Лишнюю мебель вынесли, сделали просторно. Варю одели пажом, в буклях, черная бархатная шапочка с малиновым пером и золотым околышком, белая куртка, малиновый жилет, белые панталоны и сапожки с малиновыми отворотами. Она была чудо, как хороша. Лиза была одета, как одеваются в Алжире: на ней было столько напутано, что я уже не припомню всего. Душку {Горничная моей матери.} Лева одел старым майором, чудо, как хорошо. Сережку – его женой. Работника – кормилицей, а Ваську-белку {Сын повара.} спеленали и дали ему на руки. Потом устроили лошадей из двух людей, а на лошади Душка.
Уже наши все были одеты – седьмой час, а Сережи нет. Мы уже стали отчаиваться, как вдруг колокольчики, и ввалился Сережа с огромной компанией, сундуком и разными шутками. Их провели в мою спальню, они там одевались, Лева одевал своих в кабинете, Машенька своих – у тетеньки в комнате. Я заботилась об освещении, угощении и, главное, о детях. Потом приехали музыканты, скрипка и тромбон, вроде огромной, очень звучной круглой гитары. Гриша с медными тарелками, одетый арлекином, весь в бубенчиках, потом два мальчика Пьерро – два Брандта бабуринские {Брандт – помещик, живущий в соседнем имении Бабурине.}, потом его горничная и кучерова жена – барин с барыней, потом мальчик – пастушкой. Все это – с бубнами, шумом, хлопушками и тарелками, а сзади всех огромный, почти до потолка, великан, отлично сделанный. Под великаном был Келлер {Немец, учитель Гриши Толстого.}, который и заставлял его плясать. Эффект был такой, что и сказать тебе не могу. Пришло пропасть дворовых, Арина, одетая немцем; начали есть пирог. Боб попался Брандту, и он выбрал Вареньку, их посадили на трон, и потом уж пошел такой хаос, что и описать нельзя. Песни, пляски, игры, драки пузырями, хлопушки, жгуты, хороводы, угощение и, наконец, бенгальский огонь, от которого у всех ночью и на другой день была головная боль и рвота.

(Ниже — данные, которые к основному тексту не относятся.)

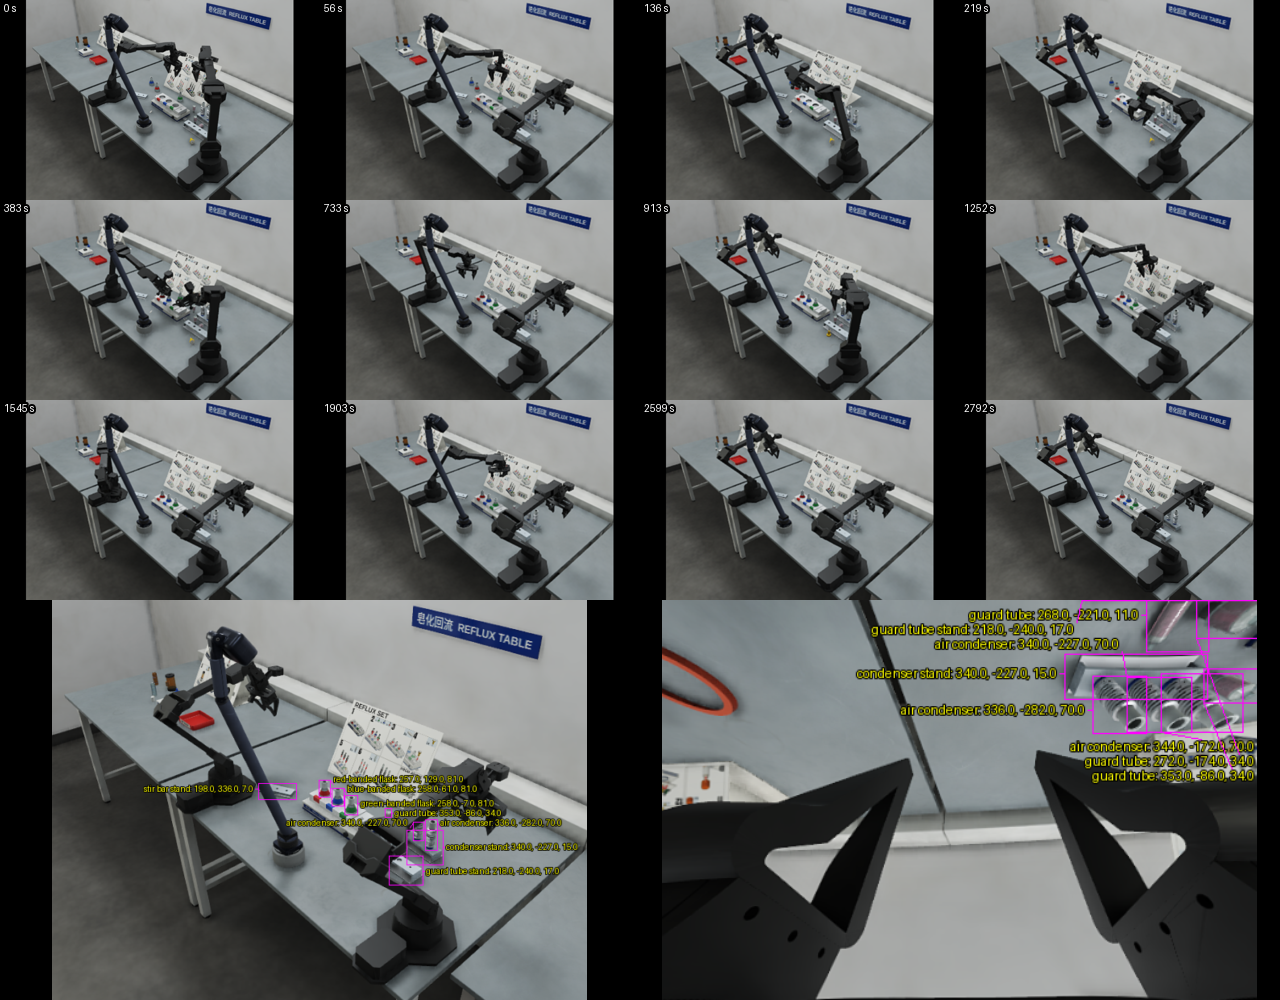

Я все больше сидела внизу с детьми…
На другой день все остались у нас, мы ездили на двух тройках кататься, все перегоняли друг друга, тоже с большим азартом. Вечером дети играли в разные игры и потом, на третий день, собрались все домой… Мы поехали провожать, Лева, я и Сережа-маленький. Но только выехали в поле, поднялся ветер, все вернулись к нам, обедали, Сережа уехал только поздно, а Машенька с девочками в Пирогово"9.
Во всех этих маскарадах мы, дети, конечно, не участвовали, и я помнить их не могу.
Много того, что мною до сих пор написано, я узнала от моих родителей, от других близких мне людей, а также из разных писем.
III
Себя я начала помнить очень рано. Но часто то, что я помню о себе в самом раннем моем детстве, путается в моем сознании с рассказами окружающих обо мне, а также и с чужими воспоминаниями.
Мой отец в своих "Первых воспоминаниях" пишет о том, что он помнит себя спеленутым и помнит, как мучительно он хочет выдрать свои руки из пеленок и как страдает от того беспомощного состояния, в котором он находится 10.
Читая это место, мне всегда кажется, что и я помню то же состояние, – помню себя туго спеленутой, негнущейся куклой, которую берут, поддерживая рукой под голову, так как единственное место, которое еще может перегибаться, – это шея, и кладут на что-то жесткое.
Но возможно, что я помню это не о себе, а впечатление это у меня осталось от того, что я много нянчила своих многочисленных младших братьев и сестер и часто пеленала их и брала на руки.
Самое первое, что я помню ясно и что я помню наверное про себя, – это мою няню Марью Афанасьевну Арбузову. Помню ее доброе, круглое, сморщенное лицо, черный шелковый шлык на гладко причесанных волосах, беглую косынку на шее и уродливый указательный палец с отрубленным суставом.
Вечером, перед сном, мы сидим с ней в углу детской перед квадратным желтым березовым столом. Я сижу у нее на коленях, и она с ложки кормит меня вкусной душистой гречневой кашей с молоком.
Каша и молоко много душистее и вкуснее, чем они мне кажутся теперь, – точно это были другая каша и другое молоко. А когда няня на кухне не находит гречневой каши, то она крошит в молоко ржаной хлеб и кормит нас этой незатейливой похлебкой. И это так же вкусно, если еще не вкуснее каши. Вероятно, со мной ели кашу и мои два брата11, которые воспитывались вместе со мной, но я их при этом не помню.